The paintings left me cold – almost all of them – but I should be fair, because their presence is the point: a show about Monroe’s afterlife has to reckon with what artists made of her. And mostly they were not painting Monroe at all. They were painting the idea of her, or fame, or themselves, which is their right but left me cold, nonetheless. Pauline Boty’s portraits are sincere, the tribute plain in them; yet to me they feel lifeless. Warhol’s, the best known in the show, are where she disappears completely: an icon still gilded and repeated until the woman becomes surface, product, belonging to anyone. The one that stops me is Marlene Dumas’s Dead Marilyn, painted from the photograph taken in the morgue. I found it indecent, an intrusion on a woman who could no longer refuse to be seen, and yet I keep turning it over, unsure whether the discomfort is a failing on my part or the point. It is the only painting in the room I cannot dismiss.
Oddly, one of the most moving things in the exhibition is not a photograph or a painting at all, but a pair of white shoes displayed in a glass case. Scuffed, creased and visibly worn, they undid me a little. The accompanying label explains that Monroe became such a devoted customer of Salvatore Ferragamo that the company retained a custom shoe form for her, allowing her to reorder favourite styles. It is a small, oddly charming detail. The woman who became one of the most recognisable faces in history turns out to have had the same habit as countless others: finding something she liked and sticking with it. After all those rooms of images, here was something that had belonged to her. The leather had softened around her feet. The heels had worn down through use. Looking at them, I was not thinking about Marilyn Monroe the icon, but about somebody getting dressed in the morning, hurrying to a studio, walking across a room, living an ordinary life. Unlike the photographs and paintings, the shoes offered no interpretation. They made no argument. They testified that she was here.

The final photographs have always unsettled me. Knowing what comes next, every expression risks becoming evidence, every glance a clue. Some viewers see tragedy in her eyes. I am no longer sure whether that is really there or whether we project it backwards through history. Yet there is a palpable absence in some of those images that I do not feel in Avedon’s portrait from five years earlier. The difference is not happiness versus sadness – it is presence versus vacancy. The one exception stopped me: Monroe in a black dress, in profile, her head resting on her hand. Something in her has come back.

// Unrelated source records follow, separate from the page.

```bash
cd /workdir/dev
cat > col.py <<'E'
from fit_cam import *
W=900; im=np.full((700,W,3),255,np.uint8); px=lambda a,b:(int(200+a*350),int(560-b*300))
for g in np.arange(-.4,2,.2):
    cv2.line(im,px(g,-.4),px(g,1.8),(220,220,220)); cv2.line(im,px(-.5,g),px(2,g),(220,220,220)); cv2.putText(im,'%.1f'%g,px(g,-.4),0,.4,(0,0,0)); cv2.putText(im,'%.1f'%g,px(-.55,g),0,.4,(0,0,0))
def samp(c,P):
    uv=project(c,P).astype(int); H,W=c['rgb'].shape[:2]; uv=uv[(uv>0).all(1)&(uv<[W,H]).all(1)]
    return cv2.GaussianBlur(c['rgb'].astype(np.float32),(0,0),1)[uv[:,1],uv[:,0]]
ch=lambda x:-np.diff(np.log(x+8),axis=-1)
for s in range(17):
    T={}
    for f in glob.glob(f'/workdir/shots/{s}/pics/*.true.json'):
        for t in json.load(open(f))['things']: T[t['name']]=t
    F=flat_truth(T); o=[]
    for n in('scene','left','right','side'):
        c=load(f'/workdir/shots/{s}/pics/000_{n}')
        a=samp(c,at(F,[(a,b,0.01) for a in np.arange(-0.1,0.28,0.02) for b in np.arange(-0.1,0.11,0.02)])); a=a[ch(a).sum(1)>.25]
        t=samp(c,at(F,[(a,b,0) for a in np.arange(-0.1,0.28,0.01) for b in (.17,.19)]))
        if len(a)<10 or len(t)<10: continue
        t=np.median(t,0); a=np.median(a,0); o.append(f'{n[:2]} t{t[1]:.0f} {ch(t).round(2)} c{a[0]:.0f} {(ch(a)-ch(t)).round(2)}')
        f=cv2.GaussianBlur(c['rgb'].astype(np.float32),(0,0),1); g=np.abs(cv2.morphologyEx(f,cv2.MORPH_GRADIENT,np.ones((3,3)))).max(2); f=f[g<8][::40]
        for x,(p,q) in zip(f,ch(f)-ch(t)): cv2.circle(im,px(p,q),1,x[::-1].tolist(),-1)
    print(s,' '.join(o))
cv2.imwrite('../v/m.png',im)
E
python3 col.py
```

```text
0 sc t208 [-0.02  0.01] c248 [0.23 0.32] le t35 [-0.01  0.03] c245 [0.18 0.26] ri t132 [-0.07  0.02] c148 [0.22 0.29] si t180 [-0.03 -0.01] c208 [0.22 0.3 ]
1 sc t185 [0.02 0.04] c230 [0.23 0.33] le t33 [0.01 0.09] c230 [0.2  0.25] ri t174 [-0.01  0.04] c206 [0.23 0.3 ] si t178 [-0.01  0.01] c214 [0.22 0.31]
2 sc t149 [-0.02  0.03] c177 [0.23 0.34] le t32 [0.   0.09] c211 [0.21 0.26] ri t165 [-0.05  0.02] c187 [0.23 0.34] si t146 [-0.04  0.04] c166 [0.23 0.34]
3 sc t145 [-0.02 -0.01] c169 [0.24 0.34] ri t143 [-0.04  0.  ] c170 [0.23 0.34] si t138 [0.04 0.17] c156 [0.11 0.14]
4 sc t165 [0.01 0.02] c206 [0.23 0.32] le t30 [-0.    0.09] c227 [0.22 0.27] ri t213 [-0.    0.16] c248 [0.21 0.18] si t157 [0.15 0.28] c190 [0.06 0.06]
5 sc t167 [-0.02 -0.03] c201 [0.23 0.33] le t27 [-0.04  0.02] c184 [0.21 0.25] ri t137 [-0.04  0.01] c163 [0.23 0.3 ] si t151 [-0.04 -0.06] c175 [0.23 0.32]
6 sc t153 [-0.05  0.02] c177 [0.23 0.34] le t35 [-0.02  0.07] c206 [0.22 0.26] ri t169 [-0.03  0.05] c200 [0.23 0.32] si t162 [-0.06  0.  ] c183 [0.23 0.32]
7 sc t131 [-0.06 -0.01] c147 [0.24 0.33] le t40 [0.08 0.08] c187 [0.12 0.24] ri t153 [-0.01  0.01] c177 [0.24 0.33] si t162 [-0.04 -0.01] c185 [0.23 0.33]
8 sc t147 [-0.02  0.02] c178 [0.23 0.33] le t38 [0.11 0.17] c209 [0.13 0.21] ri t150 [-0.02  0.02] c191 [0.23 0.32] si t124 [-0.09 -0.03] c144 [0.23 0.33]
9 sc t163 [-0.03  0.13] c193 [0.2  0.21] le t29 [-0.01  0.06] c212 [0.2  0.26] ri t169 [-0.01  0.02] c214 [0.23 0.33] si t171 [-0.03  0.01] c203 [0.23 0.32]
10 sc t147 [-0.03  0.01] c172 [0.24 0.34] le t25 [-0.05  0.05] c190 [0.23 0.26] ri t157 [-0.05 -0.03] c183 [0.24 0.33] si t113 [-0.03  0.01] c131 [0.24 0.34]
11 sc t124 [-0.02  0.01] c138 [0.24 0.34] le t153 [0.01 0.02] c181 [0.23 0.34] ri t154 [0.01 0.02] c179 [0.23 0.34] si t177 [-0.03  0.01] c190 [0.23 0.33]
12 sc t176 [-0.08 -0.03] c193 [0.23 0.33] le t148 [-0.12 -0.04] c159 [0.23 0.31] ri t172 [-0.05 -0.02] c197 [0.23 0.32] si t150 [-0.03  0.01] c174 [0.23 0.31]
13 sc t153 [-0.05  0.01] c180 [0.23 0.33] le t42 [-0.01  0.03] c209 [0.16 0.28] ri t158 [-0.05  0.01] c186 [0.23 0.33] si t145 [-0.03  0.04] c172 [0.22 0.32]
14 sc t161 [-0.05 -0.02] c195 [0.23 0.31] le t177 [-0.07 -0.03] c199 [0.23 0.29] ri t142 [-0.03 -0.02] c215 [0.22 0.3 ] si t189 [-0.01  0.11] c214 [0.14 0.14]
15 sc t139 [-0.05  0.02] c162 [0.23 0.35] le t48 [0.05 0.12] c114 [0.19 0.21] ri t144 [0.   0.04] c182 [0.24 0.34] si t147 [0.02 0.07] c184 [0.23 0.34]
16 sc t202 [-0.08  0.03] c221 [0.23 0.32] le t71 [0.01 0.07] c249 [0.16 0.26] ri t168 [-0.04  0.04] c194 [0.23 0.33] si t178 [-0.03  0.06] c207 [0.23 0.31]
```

By the final room, I was thinking less about the woman herself than about our endless desire to explain Marilyn. Biographers, artists and audiences have been doing much the same for decades. We seem unwilling to accept her as she appears before us. We need her to signify something larger. The exhibition’s most striking achievement may be that it resists all such conclusions.
I had wondered whether Monroe means anything to my daughter’s generation, or only to mine and the ones before. Later that evening my nineteen-year-old sat with me and the catalogue, and we spent far longer over it than I expected. She turned page after page, lingering over the photographs, caught by the same thing I had been at her age: the vulnerability, the “insane beauty”. She passed over the paintings without a glance. It was the photographs that held her, where something of the real woman still waits to be met.